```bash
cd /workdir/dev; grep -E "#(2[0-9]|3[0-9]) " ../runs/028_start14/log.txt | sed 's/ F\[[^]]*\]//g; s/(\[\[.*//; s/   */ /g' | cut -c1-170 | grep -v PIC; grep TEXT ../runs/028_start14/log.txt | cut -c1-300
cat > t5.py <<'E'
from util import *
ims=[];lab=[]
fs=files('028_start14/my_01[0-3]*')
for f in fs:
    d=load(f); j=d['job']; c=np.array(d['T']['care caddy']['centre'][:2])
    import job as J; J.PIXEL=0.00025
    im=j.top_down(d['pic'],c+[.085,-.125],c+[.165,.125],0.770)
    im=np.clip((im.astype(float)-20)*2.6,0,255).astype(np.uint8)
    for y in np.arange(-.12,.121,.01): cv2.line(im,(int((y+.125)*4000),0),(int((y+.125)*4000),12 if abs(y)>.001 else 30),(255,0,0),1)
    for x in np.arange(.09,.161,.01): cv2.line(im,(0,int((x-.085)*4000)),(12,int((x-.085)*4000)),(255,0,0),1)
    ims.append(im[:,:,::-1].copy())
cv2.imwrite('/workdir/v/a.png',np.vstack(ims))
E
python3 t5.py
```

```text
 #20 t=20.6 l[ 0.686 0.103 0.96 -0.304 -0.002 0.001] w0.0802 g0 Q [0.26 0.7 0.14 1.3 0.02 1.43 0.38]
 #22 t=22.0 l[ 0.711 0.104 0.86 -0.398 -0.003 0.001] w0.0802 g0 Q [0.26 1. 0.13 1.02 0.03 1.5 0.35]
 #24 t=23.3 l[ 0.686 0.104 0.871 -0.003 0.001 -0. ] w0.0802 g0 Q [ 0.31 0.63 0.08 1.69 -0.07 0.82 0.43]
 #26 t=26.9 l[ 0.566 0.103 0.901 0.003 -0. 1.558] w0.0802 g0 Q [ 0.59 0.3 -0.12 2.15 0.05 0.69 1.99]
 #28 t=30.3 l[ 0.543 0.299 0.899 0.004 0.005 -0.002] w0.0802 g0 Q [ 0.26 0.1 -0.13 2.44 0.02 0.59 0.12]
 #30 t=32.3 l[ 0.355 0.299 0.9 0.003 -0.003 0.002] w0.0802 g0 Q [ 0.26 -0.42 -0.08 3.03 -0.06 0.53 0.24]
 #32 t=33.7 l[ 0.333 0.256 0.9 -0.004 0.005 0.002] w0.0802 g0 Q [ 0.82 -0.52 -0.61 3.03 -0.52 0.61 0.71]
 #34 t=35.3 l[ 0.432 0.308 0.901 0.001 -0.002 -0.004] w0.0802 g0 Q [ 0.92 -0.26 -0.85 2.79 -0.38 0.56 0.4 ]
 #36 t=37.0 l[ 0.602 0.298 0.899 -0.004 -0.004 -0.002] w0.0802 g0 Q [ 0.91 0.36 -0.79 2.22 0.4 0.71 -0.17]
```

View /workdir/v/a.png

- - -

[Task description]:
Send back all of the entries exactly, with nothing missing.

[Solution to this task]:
```bash
cd /workdir/dev; grep -E "#(2[0-9]|3[0-9]) " ../runs/028_start14/log.txt | sed 's/ F\[[^]]*\]//g; s/(\[\[.*//; s/   */ /g' | cut -c1-170 | grep -v PIC; grep TEXT ../runs/028_start14/log.txt | cut -c1-300
cat > t5.py <<'E'
from util import *
ims=[];lab=[]
fs=files('028_start14/my_01[0-3]*')
for f in fs:
    d=load(f); j=d['job']; c=np.array(d['T']['care caddy']['centre'][:2])
    import job as J; J.PIXEL=0.00025
    im=j.top_down(d['pic'],c+[.085,-.125],c+[.165,.125],0.770)
    im=np.clip((im.astype(float)-20)*2.6,0,255).astype(np.uint8)
    for y in np.arange(-.12,.121,.01): cv2.line(im,(int((y+.125)*4000),0),(int((y+.125)*4000),12 if abs(y)>.001 else 30),(255,0,0),1)
    for x in np.arange(.09,.161,.01): cv2.line(im,(0,int((x-.085)*4000)),(12,int((x-.085)*4000)),(255,0,0),1)
    ims.append(im[:,:,::-1].copy())
cv2.imwrite('/workdir/v/a.png',np.vstack(ims))
E
python3 t5.py
```

```text
 #20 t=20.6 l[ 0.686 0.103 0.96 -0.304 -0.002 0.001] w0.0802 g0 Q [0.26 0.7 0.14 1.3 0.02 1.43 0.38]
 #22 t=22.0 l[ 0.711 0.104 0.86 -0.398 -0.003 0.001] w0.0802 g0 Q [0.26 1. 0.13 1.02 0.03 1.5 0.35]
 #24 t=23.3 l[ 0.686 0.104 0.871 -0.003 0.001 -0. ] w0.0802 g0 Q [ 0.31 0.63 0.08 1.69 -0.07 0.82 0.43]
 #26 t=26.9 l[ 0.566 0.103 0.901 0.003 -0. 1.558] w0.0802 g0 Q [ 0.59 0.3 -0.12 2.15 0.05 0.69 1.99]
 #28 t=30.3 l[ 0.543 0.299 0.899 0.004 0.005 -0.002] w0.0802 g0 Q [ 0.26 0.1 -0.13 2.44 0.02 0.59 0.12]
 #30 t=32.3 l[ 0.355 0.299 0.9 0.003 -0.003 0.002] w0.0802 g0 Q [ 0.26 -0.42 -0.08 3.03 -0.06 0.53 0.24]
 #32 t=33.7 l[ 0.333 0.256 0.9 -0.004 0.005 0.002] w0.0802 g0 Q [ 0.82 -0.52 -0.61 3.03 -0.52 0.61 0.71]
 #34 t=35.3 l[ 0.432 0.308 0.901 0.001 -0.002 -0.004] w0.0802 g0 Q [ 0.92 -0.26 -0.85 2.79 -0.38 0.56 0.4 ]
 #36 t=37.0 l[ 0.602 0.298 0.899 -0.004 -0.004 -0.002] w0.0802 g0 Q [ 0.91 0.36 -0.79 2.22 0.4 0.71 -0.17]
```

View /workdir/v/a.png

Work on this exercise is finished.